It would appear there is a bit of a baby boom going on this year. I know so many pregnant ladies, it’s unbelievable. We see our friends (and friends of friends) sharing their pregnancy excitement and swollen ankles, ultrasound pictures, and bump photos on Facebook, even baby rooms on Pinterest and it’s enough to make us go, “Squeeeeeeeeeeeeeeeeee!”
Once mama and baby are home, we are SO excited to come on over, cuddle that sweet new baby and visit. While we look forward to these visits, they can be a source of stress for new parents. It can be overwhelming to be breastfeeding seemingly around the clock, dealing with the sudden onslaught of total sleep deprivation, hormonal cocktails bubbling over, and STILL new mamas and papas feel like they have to entertain when people come to <cue the gratuitous Seinfeld reference> “SEE THE BABY!!”
New parents do want to share their beautiful bundles with you. Really. But there are few things you should do to make your visit one where the parents are refreshed after you leave versus more exhausted. Here are 5 tips to show some mad baby love to the new parents in your life, be helpful and not a royal PITA.
CALL FIRST. Please ask permission to see if you can come over. Don’t ever “pop by” a home with a new baby in it. You never know how that household slept the day or hour before and if they’ve finally just crashed after a marathon breastfeeding session. Normally I love and am very pro-pop-in but not where it pertains to new mamas and papas. Just don’t.

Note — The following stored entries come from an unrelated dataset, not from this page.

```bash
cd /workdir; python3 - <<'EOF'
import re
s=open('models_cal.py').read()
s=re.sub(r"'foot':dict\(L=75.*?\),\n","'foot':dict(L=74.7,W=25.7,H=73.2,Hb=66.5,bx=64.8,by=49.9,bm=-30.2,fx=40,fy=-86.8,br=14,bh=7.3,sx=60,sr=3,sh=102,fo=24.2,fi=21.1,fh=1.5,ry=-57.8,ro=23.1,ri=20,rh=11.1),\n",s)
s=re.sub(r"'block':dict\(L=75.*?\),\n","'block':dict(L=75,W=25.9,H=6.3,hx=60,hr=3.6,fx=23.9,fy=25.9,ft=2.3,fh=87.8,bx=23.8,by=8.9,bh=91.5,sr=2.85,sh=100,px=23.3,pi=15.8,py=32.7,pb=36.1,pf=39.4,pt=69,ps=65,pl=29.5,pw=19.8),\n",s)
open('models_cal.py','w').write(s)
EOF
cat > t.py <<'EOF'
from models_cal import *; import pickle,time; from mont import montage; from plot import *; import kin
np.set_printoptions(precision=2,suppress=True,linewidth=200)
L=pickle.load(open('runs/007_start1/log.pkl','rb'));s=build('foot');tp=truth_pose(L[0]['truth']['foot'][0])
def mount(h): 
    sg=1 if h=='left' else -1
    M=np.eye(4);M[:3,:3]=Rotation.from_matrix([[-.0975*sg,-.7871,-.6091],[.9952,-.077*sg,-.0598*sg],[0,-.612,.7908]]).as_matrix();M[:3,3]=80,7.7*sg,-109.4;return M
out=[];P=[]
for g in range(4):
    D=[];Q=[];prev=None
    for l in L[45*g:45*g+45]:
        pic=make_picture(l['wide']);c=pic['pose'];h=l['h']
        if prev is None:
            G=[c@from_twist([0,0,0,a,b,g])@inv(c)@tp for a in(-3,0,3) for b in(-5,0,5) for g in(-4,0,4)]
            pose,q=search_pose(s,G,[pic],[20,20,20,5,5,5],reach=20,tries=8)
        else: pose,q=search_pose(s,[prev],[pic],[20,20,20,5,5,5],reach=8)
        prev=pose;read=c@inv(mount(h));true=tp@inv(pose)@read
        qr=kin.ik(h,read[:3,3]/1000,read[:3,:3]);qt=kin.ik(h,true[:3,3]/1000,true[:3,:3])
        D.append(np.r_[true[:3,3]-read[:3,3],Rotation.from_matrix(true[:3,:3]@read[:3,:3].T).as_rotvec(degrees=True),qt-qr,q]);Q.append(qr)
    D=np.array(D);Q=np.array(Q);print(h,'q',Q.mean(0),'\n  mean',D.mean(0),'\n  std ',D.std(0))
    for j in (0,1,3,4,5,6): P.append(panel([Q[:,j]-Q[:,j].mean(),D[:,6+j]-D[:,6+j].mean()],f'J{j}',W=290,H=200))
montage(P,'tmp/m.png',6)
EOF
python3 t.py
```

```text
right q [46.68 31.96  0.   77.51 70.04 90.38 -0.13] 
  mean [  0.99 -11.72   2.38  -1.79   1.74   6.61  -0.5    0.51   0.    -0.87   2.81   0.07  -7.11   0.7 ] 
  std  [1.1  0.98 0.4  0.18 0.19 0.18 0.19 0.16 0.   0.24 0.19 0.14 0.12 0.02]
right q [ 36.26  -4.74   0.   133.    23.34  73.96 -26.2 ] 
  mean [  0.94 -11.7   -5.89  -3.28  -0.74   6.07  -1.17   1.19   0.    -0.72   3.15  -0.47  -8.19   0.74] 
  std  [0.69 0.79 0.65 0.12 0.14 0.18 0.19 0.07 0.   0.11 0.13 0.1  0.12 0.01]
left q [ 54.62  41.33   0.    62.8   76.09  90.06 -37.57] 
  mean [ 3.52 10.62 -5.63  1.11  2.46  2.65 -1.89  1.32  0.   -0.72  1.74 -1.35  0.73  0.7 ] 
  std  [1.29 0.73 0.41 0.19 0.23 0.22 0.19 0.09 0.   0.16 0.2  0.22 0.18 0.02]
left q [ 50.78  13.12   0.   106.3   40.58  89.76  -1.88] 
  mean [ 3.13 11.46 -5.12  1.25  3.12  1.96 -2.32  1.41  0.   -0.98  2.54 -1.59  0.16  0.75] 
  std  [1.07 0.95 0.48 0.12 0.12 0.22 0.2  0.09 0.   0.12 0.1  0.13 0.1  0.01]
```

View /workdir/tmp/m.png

BRING FOOD. Or Starbucks. Or something those parents can use. When a rash of babes were born a few years ago, I brought a coffee and care package to all my mama friends. A new trashy magazine, a Maybelline mascara (hey, mamas like to feel sexy too even when we might not look it), and a bubblebath bomb. Finger Foods are super helpful, like bagels, muffins, or something they don't have to cook and can eat one-handed, because new parents are busy! Casseroles are also a great alternative. Be sure to include the cooking instructions and don’t put it in a container you “just have to get back”.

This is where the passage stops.